5. Het CBR heeft aan het besluit tot ongeldigverklaring van het rijbewijs van [appellant] ten grondslag gelegd dat hij niet heeft meegewerkt aan het opgelegde onderzoek naar de geschiktheid, aangezien hij niet op het onderzoek is verschenen en geen geldige reden voor verhindering heeft aangevoerd.
6. [appellant] betoogt dat de rechtbank niet heeft onderkend dat het CBR het onderzoek naar zijn rijvaardigheid of geschiktheid ten onrechte heeft gelast, zodat het zijn rijbewijs niet ongeldig heeft kunnen verklaren.
6.1. De Afdeling heeft in haar uitspraak van 17 juli 2013 overwogen dat de desbetreffende bepaling in bijlage 1 bij de Regeling maatregelen rijvaardigheid en geschiktheid 2011 geen grondslag biedt voor het oordeel dat ook bij het ontbreken van een verklaring dat de aangetroffen drogerende stoffen voor eigen gebruik zijn in een situatie als deze een verplichting tot deelname aan een onderzoek naar de geschiktheid opgelegd mag worden.

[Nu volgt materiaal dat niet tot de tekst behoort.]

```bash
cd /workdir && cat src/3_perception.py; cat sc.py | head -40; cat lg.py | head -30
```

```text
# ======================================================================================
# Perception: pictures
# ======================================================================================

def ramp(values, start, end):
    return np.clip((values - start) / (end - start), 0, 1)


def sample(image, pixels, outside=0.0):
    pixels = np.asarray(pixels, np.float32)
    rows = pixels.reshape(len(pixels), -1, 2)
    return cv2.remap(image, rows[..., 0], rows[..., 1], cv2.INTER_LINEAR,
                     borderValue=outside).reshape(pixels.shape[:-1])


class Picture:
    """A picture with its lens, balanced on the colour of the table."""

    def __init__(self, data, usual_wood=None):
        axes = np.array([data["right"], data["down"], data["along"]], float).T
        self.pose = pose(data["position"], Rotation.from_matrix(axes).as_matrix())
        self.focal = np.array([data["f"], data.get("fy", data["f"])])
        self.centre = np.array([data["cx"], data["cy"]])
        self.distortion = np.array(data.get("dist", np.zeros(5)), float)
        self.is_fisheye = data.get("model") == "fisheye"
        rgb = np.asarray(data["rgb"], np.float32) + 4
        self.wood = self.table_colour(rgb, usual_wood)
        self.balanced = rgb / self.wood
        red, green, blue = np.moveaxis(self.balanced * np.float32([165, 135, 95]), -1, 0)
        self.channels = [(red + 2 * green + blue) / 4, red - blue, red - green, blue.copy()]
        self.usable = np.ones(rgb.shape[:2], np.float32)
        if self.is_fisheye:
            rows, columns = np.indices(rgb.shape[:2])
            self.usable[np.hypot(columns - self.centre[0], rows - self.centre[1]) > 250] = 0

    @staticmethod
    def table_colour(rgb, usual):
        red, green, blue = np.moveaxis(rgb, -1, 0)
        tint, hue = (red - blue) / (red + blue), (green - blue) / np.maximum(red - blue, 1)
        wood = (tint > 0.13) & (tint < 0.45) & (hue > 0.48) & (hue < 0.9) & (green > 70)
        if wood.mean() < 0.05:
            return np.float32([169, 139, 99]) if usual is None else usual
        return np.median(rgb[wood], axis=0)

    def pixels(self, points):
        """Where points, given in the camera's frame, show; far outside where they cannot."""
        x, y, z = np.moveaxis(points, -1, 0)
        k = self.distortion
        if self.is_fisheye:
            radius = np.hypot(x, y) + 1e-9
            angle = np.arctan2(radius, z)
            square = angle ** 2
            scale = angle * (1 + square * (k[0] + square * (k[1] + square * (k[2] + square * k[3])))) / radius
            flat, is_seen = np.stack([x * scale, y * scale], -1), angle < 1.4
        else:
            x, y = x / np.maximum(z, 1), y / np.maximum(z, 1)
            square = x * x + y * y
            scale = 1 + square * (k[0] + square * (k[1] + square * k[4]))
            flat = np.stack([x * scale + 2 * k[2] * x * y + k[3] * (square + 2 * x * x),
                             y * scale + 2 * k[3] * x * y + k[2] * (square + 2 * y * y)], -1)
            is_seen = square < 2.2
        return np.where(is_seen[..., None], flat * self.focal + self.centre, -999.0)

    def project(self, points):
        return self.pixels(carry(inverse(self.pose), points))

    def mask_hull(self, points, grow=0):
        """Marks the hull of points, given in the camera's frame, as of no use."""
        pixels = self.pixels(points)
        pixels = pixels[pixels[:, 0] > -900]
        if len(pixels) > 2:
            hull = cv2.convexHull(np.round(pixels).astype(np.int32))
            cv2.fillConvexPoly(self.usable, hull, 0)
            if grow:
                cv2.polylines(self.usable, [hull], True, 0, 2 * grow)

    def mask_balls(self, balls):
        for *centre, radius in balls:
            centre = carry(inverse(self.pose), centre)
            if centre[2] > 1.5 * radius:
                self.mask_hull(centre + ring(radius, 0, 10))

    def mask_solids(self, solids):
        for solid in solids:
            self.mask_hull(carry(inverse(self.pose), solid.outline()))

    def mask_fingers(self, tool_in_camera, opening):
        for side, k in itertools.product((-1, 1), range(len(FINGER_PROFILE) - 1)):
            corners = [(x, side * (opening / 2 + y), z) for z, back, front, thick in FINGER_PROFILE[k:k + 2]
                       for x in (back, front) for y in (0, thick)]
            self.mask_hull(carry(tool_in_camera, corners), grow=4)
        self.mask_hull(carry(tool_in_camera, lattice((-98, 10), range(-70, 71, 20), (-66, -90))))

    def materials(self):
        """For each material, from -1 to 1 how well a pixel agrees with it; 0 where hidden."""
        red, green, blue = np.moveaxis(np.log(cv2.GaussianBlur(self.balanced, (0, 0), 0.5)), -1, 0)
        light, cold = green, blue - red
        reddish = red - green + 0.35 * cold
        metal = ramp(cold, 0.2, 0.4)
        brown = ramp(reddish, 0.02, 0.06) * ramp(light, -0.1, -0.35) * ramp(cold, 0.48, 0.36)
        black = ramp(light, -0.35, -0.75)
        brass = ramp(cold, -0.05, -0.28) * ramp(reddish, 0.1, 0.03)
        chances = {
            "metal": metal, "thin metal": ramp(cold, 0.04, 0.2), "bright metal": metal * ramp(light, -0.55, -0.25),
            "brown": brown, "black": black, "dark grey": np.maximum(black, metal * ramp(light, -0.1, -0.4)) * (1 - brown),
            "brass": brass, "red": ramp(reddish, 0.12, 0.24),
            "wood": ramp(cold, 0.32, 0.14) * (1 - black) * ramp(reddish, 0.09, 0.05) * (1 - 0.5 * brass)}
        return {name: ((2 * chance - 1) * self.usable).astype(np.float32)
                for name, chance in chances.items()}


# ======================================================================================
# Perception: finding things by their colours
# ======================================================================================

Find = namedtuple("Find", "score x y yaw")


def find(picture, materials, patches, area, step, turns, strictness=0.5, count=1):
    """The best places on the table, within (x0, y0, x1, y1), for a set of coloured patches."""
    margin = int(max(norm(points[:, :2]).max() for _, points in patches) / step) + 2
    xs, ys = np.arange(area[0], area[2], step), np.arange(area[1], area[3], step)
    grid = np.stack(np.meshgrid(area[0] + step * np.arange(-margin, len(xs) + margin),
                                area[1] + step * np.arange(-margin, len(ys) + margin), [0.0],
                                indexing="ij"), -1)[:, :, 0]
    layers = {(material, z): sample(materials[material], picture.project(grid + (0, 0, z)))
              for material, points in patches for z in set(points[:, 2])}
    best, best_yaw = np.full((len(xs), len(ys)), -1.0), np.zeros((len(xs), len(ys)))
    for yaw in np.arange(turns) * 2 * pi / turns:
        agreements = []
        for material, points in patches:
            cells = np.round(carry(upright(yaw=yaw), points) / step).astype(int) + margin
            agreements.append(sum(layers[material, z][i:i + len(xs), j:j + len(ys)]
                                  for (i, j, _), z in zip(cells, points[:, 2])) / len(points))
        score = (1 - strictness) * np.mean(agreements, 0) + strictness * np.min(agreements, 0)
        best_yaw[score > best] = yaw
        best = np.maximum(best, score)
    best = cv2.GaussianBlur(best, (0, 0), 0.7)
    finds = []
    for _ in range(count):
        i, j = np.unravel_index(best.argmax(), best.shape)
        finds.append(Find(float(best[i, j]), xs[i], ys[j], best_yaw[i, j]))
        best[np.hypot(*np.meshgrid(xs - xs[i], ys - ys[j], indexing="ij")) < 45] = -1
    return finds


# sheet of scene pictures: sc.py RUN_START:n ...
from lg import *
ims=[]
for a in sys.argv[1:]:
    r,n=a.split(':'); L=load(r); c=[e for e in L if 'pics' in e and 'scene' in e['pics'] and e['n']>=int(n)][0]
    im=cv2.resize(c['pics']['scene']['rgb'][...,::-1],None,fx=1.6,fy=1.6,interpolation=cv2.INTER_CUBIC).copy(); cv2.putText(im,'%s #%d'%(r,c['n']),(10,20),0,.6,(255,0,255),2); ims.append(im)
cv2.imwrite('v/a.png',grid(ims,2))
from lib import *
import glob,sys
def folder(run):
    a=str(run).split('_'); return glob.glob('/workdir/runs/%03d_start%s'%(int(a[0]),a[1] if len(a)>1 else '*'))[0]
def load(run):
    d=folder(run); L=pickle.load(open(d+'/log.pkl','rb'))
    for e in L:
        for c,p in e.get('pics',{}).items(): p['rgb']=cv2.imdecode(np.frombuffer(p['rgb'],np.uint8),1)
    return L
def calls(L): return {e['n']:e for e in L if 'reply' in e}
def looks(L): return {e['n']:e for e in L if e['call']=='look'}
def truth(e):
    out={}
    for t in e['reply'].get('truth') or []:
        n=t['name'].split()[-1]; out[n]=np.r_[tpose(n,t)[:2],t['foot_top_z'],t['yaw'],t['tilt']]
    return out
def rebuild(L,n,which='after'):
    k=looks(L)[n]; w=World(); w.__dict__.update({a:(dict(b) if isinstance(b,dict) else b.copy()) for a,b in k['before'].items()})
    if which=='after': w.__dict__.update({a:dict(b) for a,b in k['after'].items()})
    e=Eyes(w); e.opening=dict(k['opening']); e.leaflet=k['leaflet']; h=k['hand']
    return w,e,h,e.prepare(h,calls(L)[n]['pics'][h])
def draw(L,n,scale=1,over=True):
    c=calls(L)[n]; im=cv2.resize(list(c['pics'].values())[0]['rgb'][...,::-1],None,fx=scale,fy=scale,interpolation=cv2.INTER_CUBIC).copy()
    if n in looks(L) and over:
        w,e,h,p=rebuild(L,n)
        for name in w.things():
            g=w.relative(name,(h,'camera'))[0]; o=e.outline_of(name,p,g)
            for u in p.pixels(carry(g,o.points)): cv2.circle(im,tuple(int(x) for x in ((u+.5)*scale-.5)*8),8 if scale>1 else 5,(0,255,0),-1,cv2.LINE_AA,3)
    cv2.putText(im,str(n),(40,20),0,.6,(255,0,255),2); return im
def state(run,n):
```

De Afdeling heeft het hoger beroep van [appellant] gegrond verklaard, de aangevallen uitspraak vernietigd, het besluit van het CBR van 3 juli 2012, waarbij het CBR zijn besluit van 28 februari 2012 tot het verplichten van [appellant] om mee te werken aan een onderzoek naar de geschiktheid in stand heeft gelaten, vernietigd en het besluit van 28 februari 2012 herroepen.
6.2. Nu uit de uitspraak van de Afdeling van 17 juli 2013 volgt dat het CBR [appellant] niet heeft kunnen verplichten om mee te werken aan een onderzoek naar de geschiktheid, heeft het CBR het aan [appellant] afgegeven rijbewijs niet op grond van artikel 132, eerste en tweede lid, van de WVW 1994 ongeldig kunnen verklaren omdat hij niet heeft meegewerkt aan het onderzoek naar de geschiktheid.
Het betoog slaagt. Hetgeen [appellant] voor het overige betoogt, behoeft geen bespreking meer.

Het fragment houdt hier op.